Aku adalah “Sang Dairy” yang rindu kepada waktu yang tak mungkin dapat kembali lagi. Saat di mana kudengar celoteh riang anak-anak berbaju koko dan bersarung kotak-kotak. Pun dengan “nyanyian” dan “tarian” mereka yang selalu kunikmati setiap saat. Suaranya merdu. Syair-syair yang disenandungkan amat dalam maknanya.
<>
Aku sepertinya benar-benar menjadi perekam kehidupan mereka yang setia, yang mampu mencatat semuanya, mulai tawa, senyum, canda, hingga tangis mereka. Hampir-hampir aku tak pernah melewatkannya, meski barang sedetik. Catatan kehidupan mereka pun telah memenuhi lembaran waktuku, meski kini mereka mencampakkanku begitu saja.
Mungkin Mereka sudah “jijik” melihatku. Katanya, aku kotor dan jorok. Sayangnya, aku tak bisa melawan prasangka mereka. Meski sebenarnya itu bukan ulahku. Melainkan mereka yang bersarung kotak-kotak. Tapi orang lain tak mau tahu itu. Yang jelas, aku terlihat “kotor” dan “jorok”. Penilaian mereka atas diriku seolah menutup asa untuk mengembalikan masa lalu. Masa di mana mereka berkumpul dan menimba ilmu denganku.
Tak kusangka, ternyata waktu berlalu begitu cepatnya. Padahal, belum lama mereka melintas di depan ku. Mereka masih nampak polos, lucu, dan menggemaskan. Tapi kemarin, sangat berbeda. Suaranya tak lagi lucu. Mereka tegas dan keras serta cukup berwibawa. Sampai-sampai aku menaruh segan pada mereka. Bahkan ketika kudengar gertakannya, aku pun takut. Ya, Takut kalau-kalau mereka akan menghilangkanku dari muka bumi. Hingga sejarah kecil mereka akan terkubur bersama lenyapku.

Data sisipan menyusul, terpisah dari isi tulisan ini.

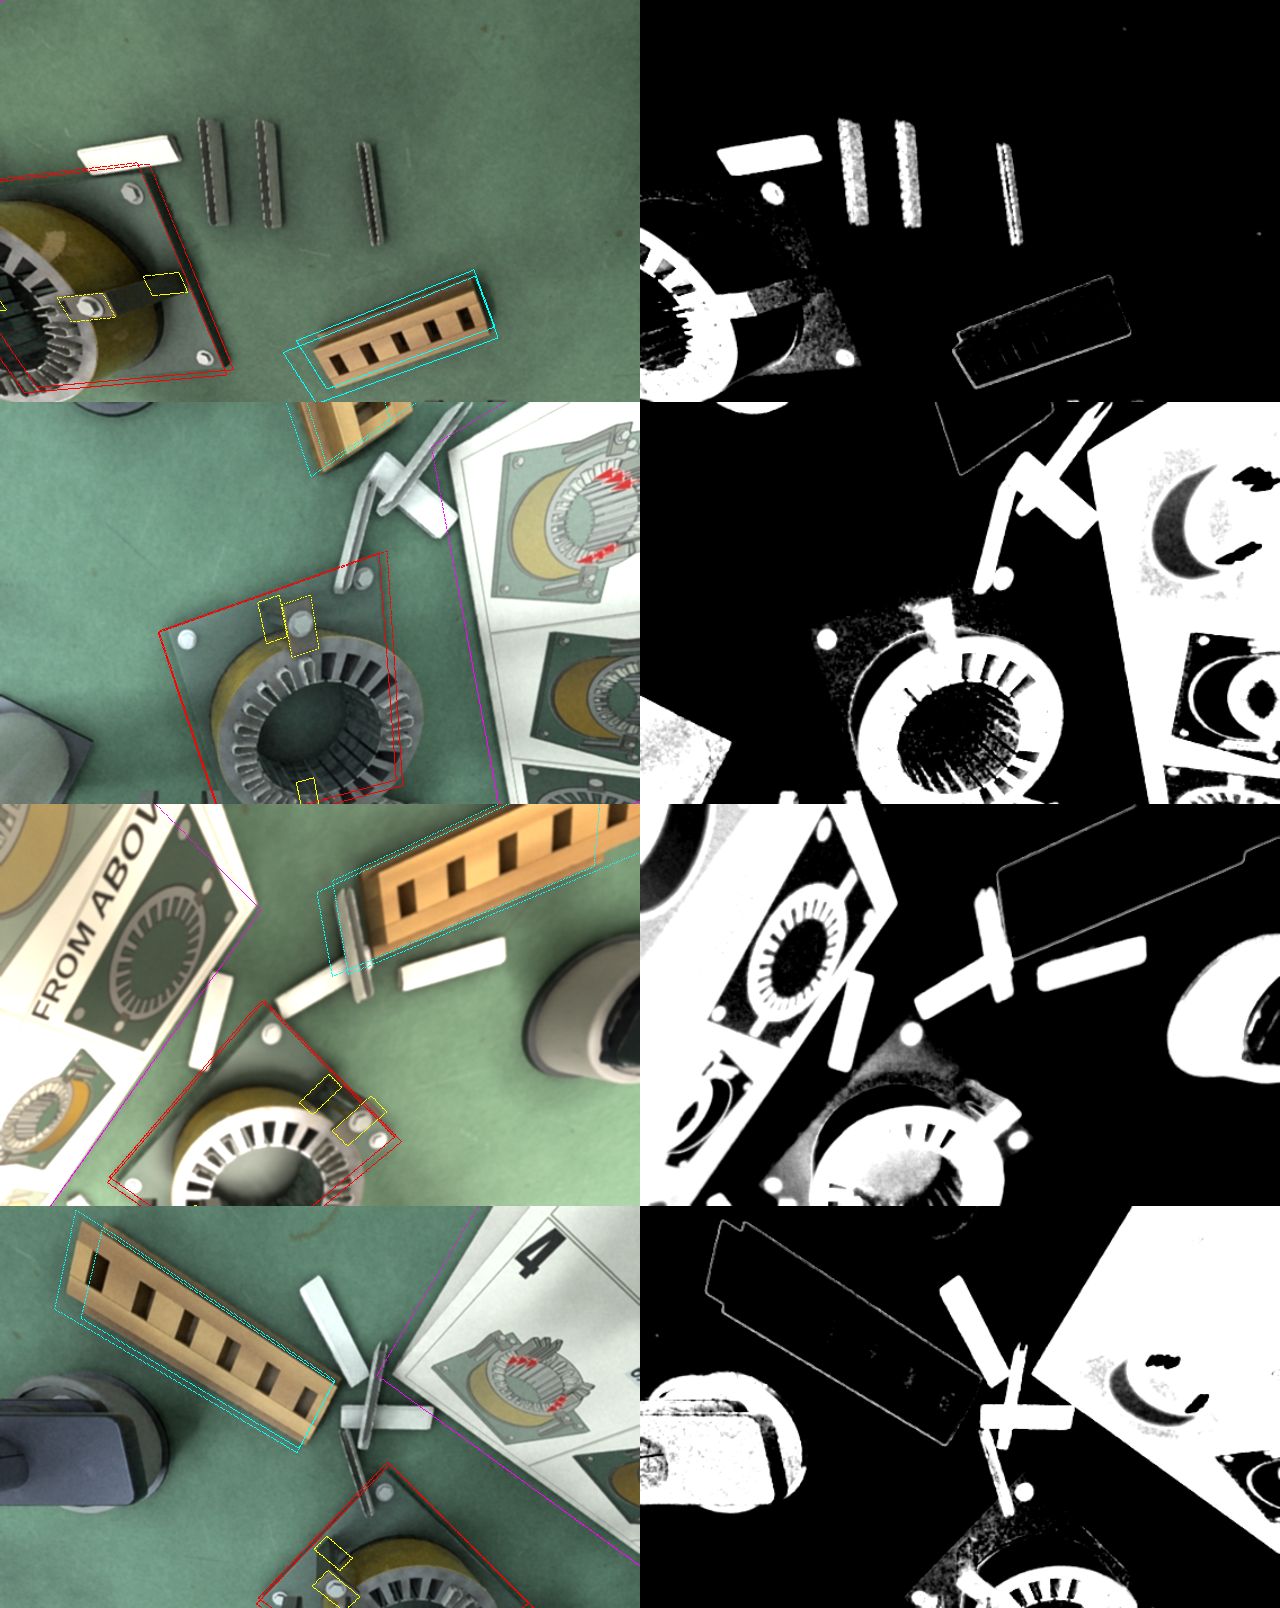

Apalagi, akhir-akhir ini mereka tak lagi menyapaku, pun untuk sekadar memandang. Tak seperti dulu. Mungkin mereka sudah punya dunia yang lain. Peradaban yang dianggapnya lebih modern. Tak sepertiku. Tidur beralaskan tikar atau karpet, makan hanya dengan nasi dan garam, juga dengan cahaya yang timbul dari lampu yang disulut sumbunya. Sementara kini, mereka punya kasur yang sangat empuk. Makanan yang sangat lezat yang datangnya dari negeri barat, serta lampu-lampu yang menyala terang, yang mampu menghabiskan beribu-ribu watt. Terlebih, lampu-lampu mereka tak seperti punyaku yang hanya terbuat dari kaleng bekas dan nyalanya tak cukup menerangi satu ruangan. Sedang lampu mereka sangat terang, bahkan tubuhnya pun dipenuhi dengan lekukan yang menambah nilai keindahannya. Secara estetis, aku kalah jauh. Hingga aku kadang merasa iri, apa karena itu mereka meninggalkanku. Ah, mungkin memang mereka tak mau lagi tuk mengukir sejarah denganku.
Mungkin mereka lupa, tatkala mencorat-coret dan “mencabik-cabik” tubuhku. Mereka goreskan bulpen tuk menulisi tubuhku. Bahkan yang tak membawa, mereka jadikan dahan-dahan yang sudah kering dan runcing sebagai gantinya. Sebenarnya aku merasa sangat sakit. Tubuh ini terasa perih. Tapi sayang, mereka tak bisa mendengarkanku. Mereka tak peduli dan terus menggoreskan impian-impiannya ke tubuhku, bak mengukir diatas kayu jati. Aku meronta, tapi mereka tak mendengar. Aku kesakitan, tapi mereka tak merasa. Kejam sekali.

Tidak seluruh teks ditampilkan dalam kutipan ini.